03 January 2011

Forecast Evaluation Not Wanted

Forecasting the future is fraught with difficulties.  It can be even more challenging if people pay attention to your forecasts and use them in decision making.  So it is perhaps understandable that some forecasters seek to avoid accountability for their predictions.

This is apparently the case at the UK Met Office, according to documents uncovered by the BBC that appear to show the agency taking steps to reduce the ability of the public to evaluate its forecasts.

The BBC explains that after its embarrassing 2009 prediction of a "barbeque summer" was followed by one of the wettest summers in a century,
its seasonal prediction for last winter was also awry, failing to signal sufficiently the long and severe cold spell.

An internal executive paper noted the impact as follows:
"Unfortunately, less 'intelligent' (and potentially hostile) sections of the press, competitors and politicos have been able to maintain a sustained attack on the Met Office ... The opprobrium is leaking across to areas where we have much higher skill such as in short range forecasting and climate change - our brand is coming under pressure and there is some evidence we are losing the respect of the public."
This report argued that one downside of the seasonal forecasts was that they remained on the website and could easily be later compared to reality. It said:
"One of the weaknesses of the presentation of seasonal forecasts is that they were issued with much media involvement and then remain, unchanged, on our website for extended lengths of time - making us a hostage to fortune if the public perception is that the forecast is wrong for a long time before it is updated."
In contrast it noted that the "medium range forecast (out to 15 days ahead) is updated daily on the website which means that no single forecast is ever seen as 'wrong' because long before the weather happens, the forecast has been updated many times."
The idea that forecasts, once made, leave an agency "hostage to fortune" is no doubt true, but it can also be crucially important information for the public to evaluate the reliability of future forecasts.  The criticism that the Met Office has faced in recent years results from too much credibility being placed in their forecasts.  Highlighting the true state of predictive capabilities can help decision makers to understand better the uncertainties in forecasting, even if that means low credibility for the forecasters.
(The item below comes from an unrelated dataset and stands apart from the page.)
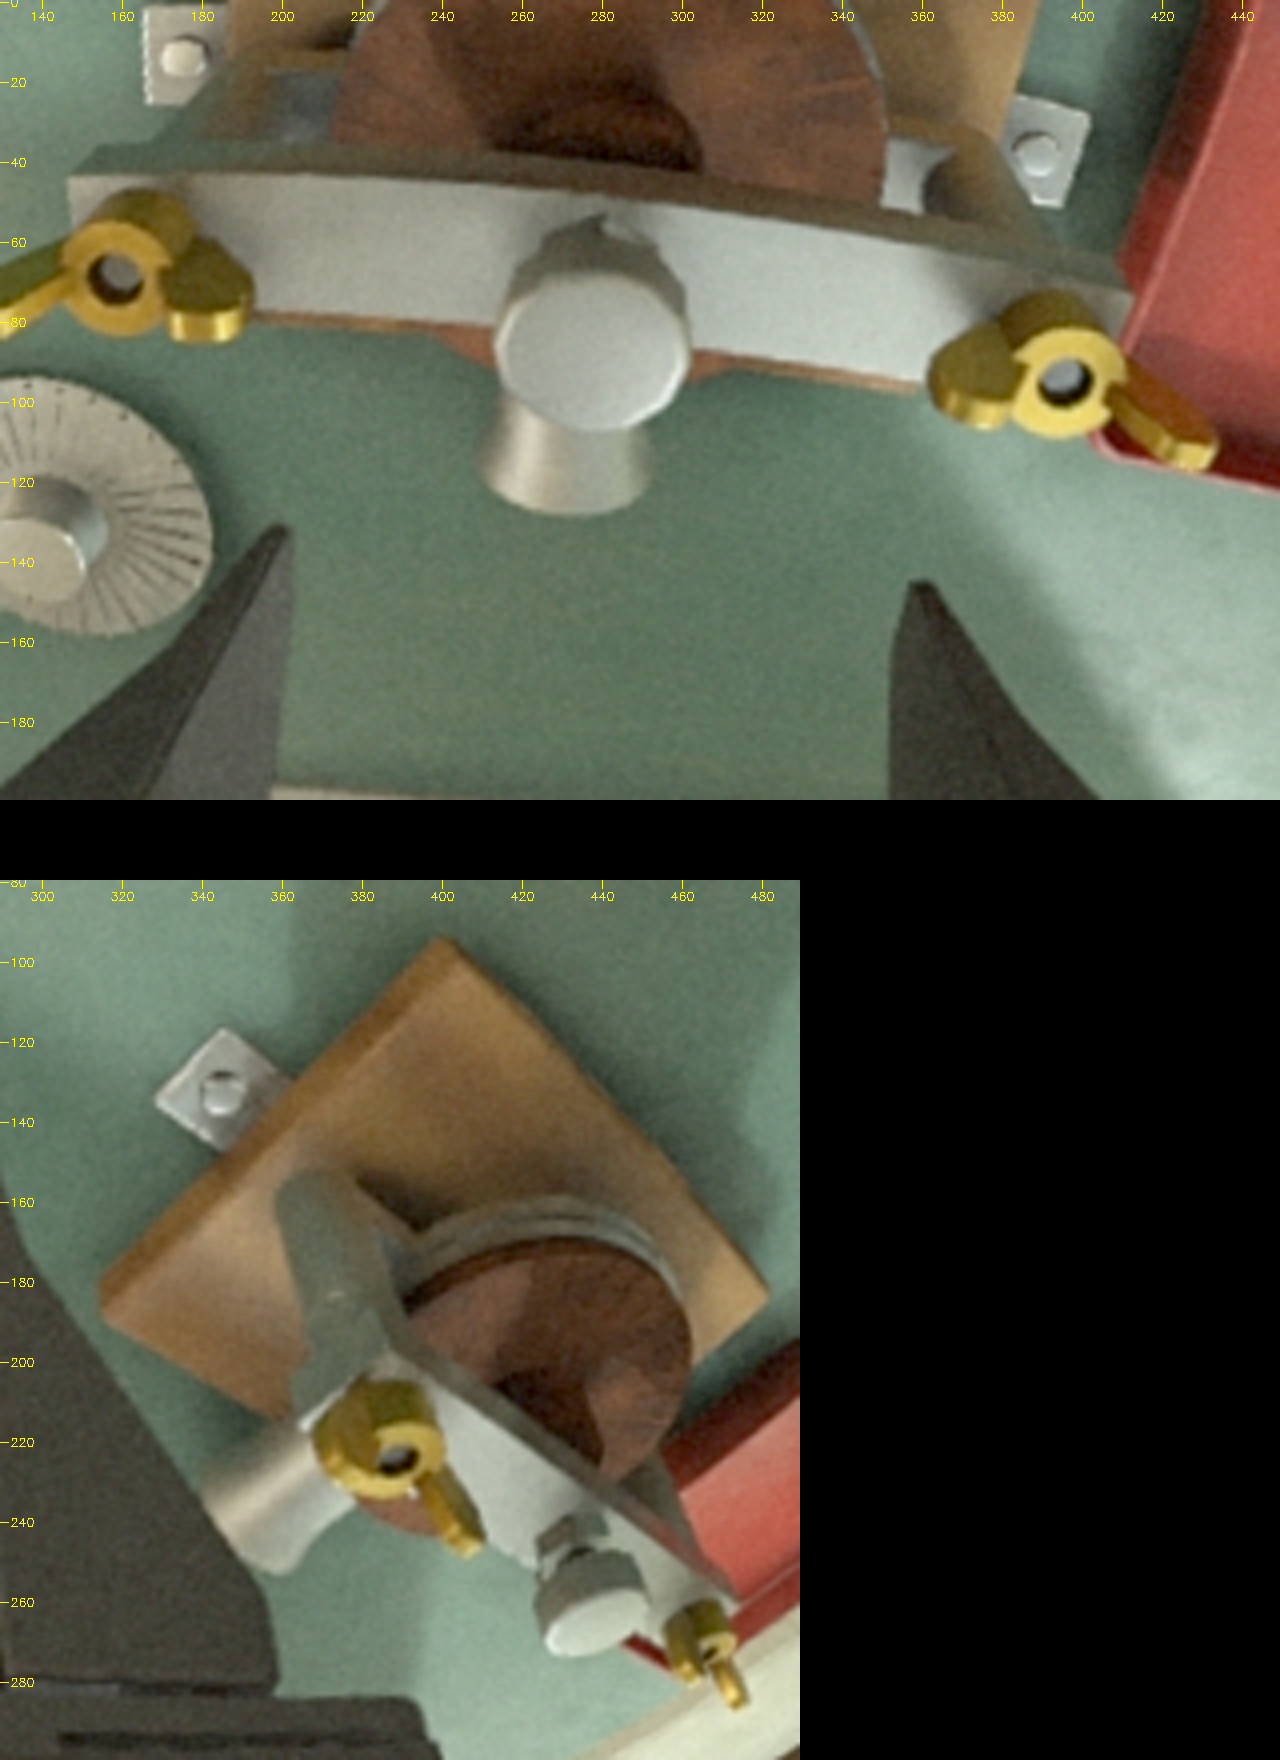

I saw this exact same dynamic at work in the US NWS in 1997 when I served on the agencies Disaster Survey team following the floods in the Red River of the North (for details see this paper in PDF).  For the previous 16 years the NWS had issued a seasonal forecast for spring floods, and at Grand Forks the average error in this outlook had been 10%.  But the NWS didn't tell anyone about its forecast accuracy.  At the time NWS officials told me that they didn't advertise this information (e.g., by putting it on the web) because they didn't want the public to lose confidence in their forecasts by seeing their track record.  In 1997 the seasonal outlook at Grand Forks was for a 49 foot river crest.  The city build its defenses to 51 feet.  The flood crested at -- you can't make this up -- 54 feet, or 10% higher than the prediction and almost exactly the average error of the past forecasts.  The levees were overtopped and massive flooding resulted (the entire story is told here in PDF).

Believe it or not, but an understanding of forecasts "busts" can be a decision makers best friend.  In our book on Prediction we argued that weather forecasts are so valuable not because they are always correct, but because decision makers inevitably have so much experience with them that they understand and can calibrate their accuracy based on experience.  Perhaps the inevitability of such evaluations based on experience helps to explain why the weather community has fully embraced forecast evaluation in a way that the climate community has not.  Such experience is not possible with seasonal forecasts (or those forecasts made on longer time scales) making understanding and communication of forecast uncertainties (and areas of ignorance) all the more important.

As difficult as it might seem, forecasters should embrace open evaluation of their forecasts, even (and especially) when they go bust.  Better use of their products -- and potentially better decisions -- will result.